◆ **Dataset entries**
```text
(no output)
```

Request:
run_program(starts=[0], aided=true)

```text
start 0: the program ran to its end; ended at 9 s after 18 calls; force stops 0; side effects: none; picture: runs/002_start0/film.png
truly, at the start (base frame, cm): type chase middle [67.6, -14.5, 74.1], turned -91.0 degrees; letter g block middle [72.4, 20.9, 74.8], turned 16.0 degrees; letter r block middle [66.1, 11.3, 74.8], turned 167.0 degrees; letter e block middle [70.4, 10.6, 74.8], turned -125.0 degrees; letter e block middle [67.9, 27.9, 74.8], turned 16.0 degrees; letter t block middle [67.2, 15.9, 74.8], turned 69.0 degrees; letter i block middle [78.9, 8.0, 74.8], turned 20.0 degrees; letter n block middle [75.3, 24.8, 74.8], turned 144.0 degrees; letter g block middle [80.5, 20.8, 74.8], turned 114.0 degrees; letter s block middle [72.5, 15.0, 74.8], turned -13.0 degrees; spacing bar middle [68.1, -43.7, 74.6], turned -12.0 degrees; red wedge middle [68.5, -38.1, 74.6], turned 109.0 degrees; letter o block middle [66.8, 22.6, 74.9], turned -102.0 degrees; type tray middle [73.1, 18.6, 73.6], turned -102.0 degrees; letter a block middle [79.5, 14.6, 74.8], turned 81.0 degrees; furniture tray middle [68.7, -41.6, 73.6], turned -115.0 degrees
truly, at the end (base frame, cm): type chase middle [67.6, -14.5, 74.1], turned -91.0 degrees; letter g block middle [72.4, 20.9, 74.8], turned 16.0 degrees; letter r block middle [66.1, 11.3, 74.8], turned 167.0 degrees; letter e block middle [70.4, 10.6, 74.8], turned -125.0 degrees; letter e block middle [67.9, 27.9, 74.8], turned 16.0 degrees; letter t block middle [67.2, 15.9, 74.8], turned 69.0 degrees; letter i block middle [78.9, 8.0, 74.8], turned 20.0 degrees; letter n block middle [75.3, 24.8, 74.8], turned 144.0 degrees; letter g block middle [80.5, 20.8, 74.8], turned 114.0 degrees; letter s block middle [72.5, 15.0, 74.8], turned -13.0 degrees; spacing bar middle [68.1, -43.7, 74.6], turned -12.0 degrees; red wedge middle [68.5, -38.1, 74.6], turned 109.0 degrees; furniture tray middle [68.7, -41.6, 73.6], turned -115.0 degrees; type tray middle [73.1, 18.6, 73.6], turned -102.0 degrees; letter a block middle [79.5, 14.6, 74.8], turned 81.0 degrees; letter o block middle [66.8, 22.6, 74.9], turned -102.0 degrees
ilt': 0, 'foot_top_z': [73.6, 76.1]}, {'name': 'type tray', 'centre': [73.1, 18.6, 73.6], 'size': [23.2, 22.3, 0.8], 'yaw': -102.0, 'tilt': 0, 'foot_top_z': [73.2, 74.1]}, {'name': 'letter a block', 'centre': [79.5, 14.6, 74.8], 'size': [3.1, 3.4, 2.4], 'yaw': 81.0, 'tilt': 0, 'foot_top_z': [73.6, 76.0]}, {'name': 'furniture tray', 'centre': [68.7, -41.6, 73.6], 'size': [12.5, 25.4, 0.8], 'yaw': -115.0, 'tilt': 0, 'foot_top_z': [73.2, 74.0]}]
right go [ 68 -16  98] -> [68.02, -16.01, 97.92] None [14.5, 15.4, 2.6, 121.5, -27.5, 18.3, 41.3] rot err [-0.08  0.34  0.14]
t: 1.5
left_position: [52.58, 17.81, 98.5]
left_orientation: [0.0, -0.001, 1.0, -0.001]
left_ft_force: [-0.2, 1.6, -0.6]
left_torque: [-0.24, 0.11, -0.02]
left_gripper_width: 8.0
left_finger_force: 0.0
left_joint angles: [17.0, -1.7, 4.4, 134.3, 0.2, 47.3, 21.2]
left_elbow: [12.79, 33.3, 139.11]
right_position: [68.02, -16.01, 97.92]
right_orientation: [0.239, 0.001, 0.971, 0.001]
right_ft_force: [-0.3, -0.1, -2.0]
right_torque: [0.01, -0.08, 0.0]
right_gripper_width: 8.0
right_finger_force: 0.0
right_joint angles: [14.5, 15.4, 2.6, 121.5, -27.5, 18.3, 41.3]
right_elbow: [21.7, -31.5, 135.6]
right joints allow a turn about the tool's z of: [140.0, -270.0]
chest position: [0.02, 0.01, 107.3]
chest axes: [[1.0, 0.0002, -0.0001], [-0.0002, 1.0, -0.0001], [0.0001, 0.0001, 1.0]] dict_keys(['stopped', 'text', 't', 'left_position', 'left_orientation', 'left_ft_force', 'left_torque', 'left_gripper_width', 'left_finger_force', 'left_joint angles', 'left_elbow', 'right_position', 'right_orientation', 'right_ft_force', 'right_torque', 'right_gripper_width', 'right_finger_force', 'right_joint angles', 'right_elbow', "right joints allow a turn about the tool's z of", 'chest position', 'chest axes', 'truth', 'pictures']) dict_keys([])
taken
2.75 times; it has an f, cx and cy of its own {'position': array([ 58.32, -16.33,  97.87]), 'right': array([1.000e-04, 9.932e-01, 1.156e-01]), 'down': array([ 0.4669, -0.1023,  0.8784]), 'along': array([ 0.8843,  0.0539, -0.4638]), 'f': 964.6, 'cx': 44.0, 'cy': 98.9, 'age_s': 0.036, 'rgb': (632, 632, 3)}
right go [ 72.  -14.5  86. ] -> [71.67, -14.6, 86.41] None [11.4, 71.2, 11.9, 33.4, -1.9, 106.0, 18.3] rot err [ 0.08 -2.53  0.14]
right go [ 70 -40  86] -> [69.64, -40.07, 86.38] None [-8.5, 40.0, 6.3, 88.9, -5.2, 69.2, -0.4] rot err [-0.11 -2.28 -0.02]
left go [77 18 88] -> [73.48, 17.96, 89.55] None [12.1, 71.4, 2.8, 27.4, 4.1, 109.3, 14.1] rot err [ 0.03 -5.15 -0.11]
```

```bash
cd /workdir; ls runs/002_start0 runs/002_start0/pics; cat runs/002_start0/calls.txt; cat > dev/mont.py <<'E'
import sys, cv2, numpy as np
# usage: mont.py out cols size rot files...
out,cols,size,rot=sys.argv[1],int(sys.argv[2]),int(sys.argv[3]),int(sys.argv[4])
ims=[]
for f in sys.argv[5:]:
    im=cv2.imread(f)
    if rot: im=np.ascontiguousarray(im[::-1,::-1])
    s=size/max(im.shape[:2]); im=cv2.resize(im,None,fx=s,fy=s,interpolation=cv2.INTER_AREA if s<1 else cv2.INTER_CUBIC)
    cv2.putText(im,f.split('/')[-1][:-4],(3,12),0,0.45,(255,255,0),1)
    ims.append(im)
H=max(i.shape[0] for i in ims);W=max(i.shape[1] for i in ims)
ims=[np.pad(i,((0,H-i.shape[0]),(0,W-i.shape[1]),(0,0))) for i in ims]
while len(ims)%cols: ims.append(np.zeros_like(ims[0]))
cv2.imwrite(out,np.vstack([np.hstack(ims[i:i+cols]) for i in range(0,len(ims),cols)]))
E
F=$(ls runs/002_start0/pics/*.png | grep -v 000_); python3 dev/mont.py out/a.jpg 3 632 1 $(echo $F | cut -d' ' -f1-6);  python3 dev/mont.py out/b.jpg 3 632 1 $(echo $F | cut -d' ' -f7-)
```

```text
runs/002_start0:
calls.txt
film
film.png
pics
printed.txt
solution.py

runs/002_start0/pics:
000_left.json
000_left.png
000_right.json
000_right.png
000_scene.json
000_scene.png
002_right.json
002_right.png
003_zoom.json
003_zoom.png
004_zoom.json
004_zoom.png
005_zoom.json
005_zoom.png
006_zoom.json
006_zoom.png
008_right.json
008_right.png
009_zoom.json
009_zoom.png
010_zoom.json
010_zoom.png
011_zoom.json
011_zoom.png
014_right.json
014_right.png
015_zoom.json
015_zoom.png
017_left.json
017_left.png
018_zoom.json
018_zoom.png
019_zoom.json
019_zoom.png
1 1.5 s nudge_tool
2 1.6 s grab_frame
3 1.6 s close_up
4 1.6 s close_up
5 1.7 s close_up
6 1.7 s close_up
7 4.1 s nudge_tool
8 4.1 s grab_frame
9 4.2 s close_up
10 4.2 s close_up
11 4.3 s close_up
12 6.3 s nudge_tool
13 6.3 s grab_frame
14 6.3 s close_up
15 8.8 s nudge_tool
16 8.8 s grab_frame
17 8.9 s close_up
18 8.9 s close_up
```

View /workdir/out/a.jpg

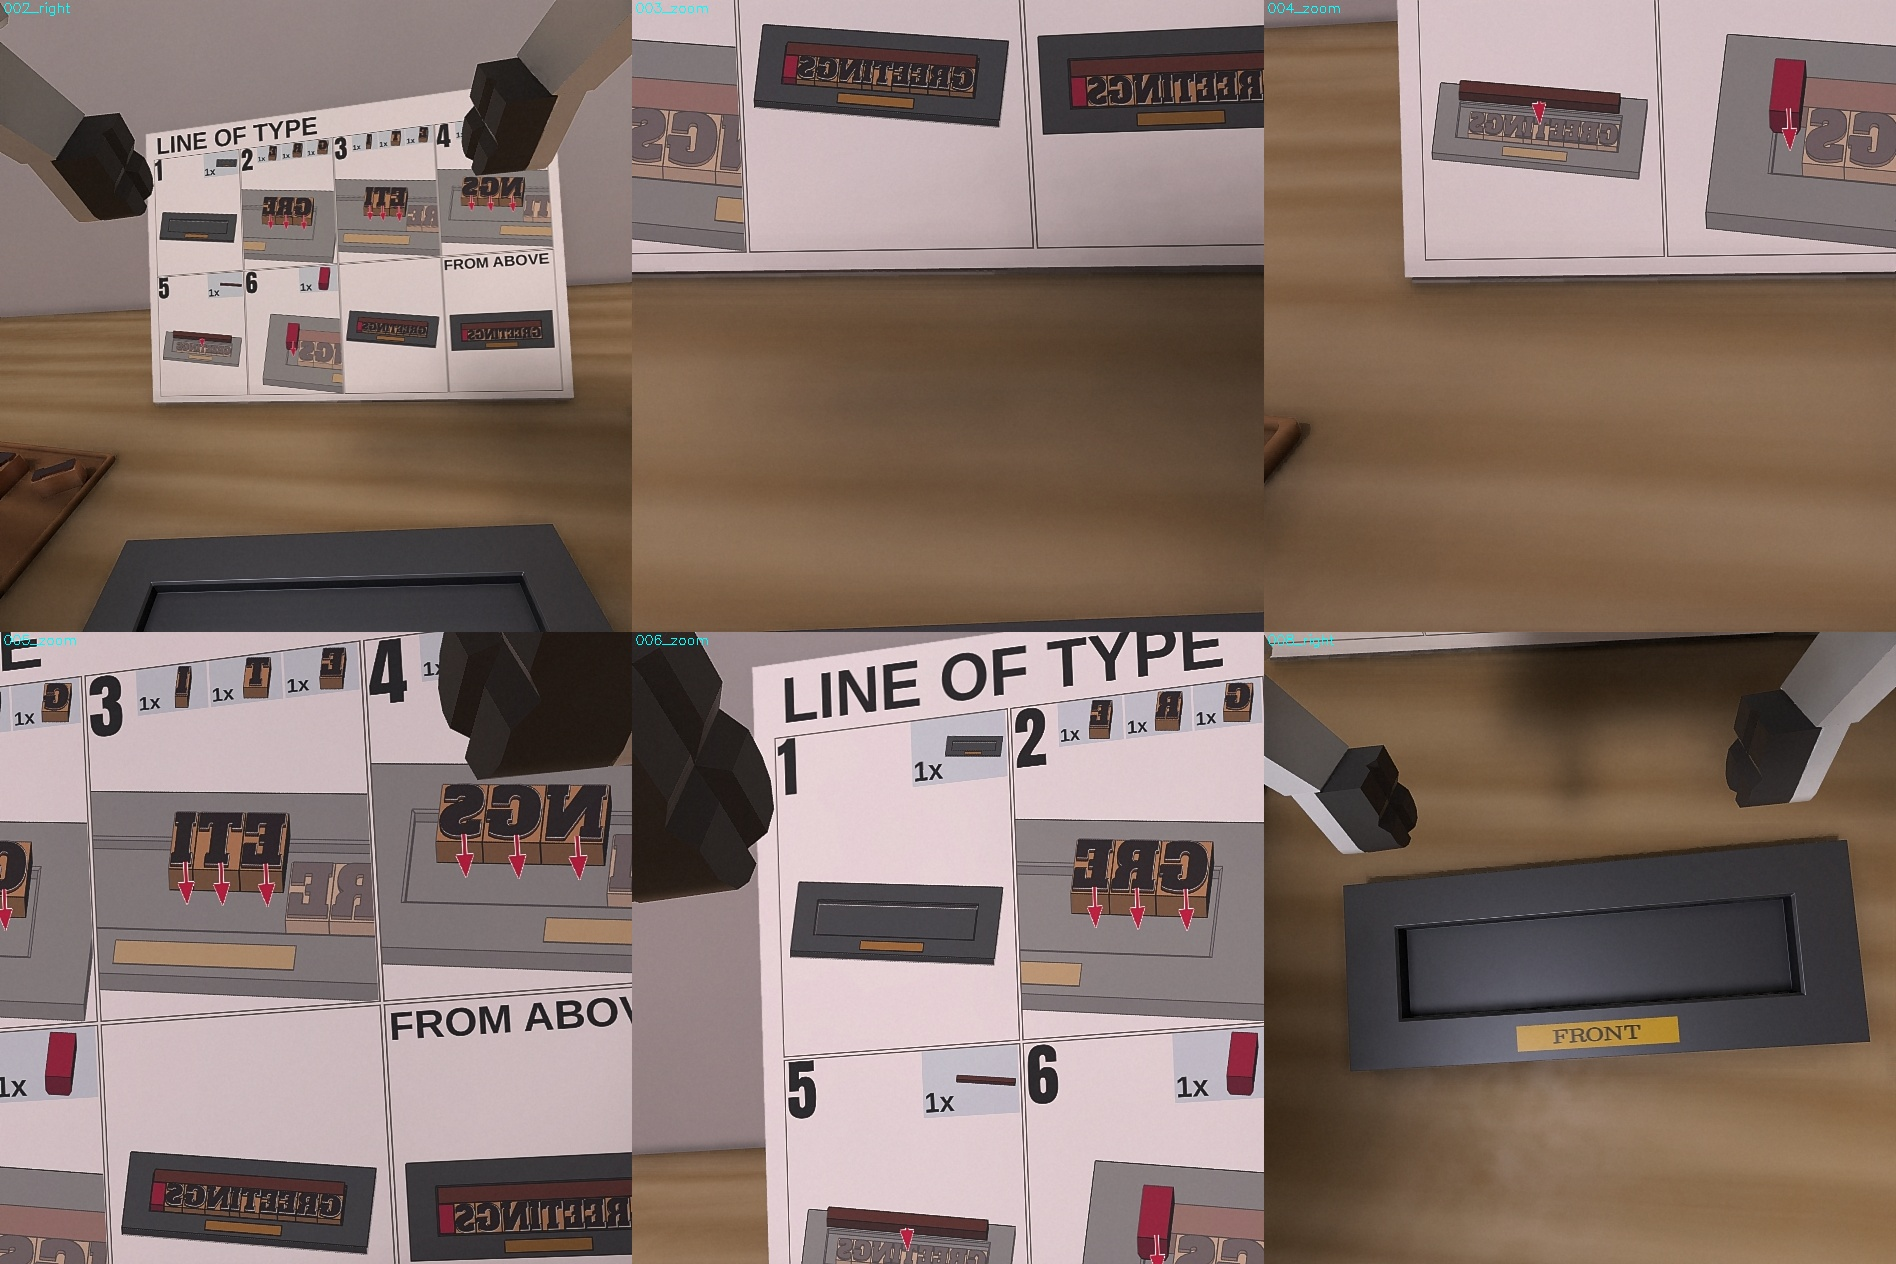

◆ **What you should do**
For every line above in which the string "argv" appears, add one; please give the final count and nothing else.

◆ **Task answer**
2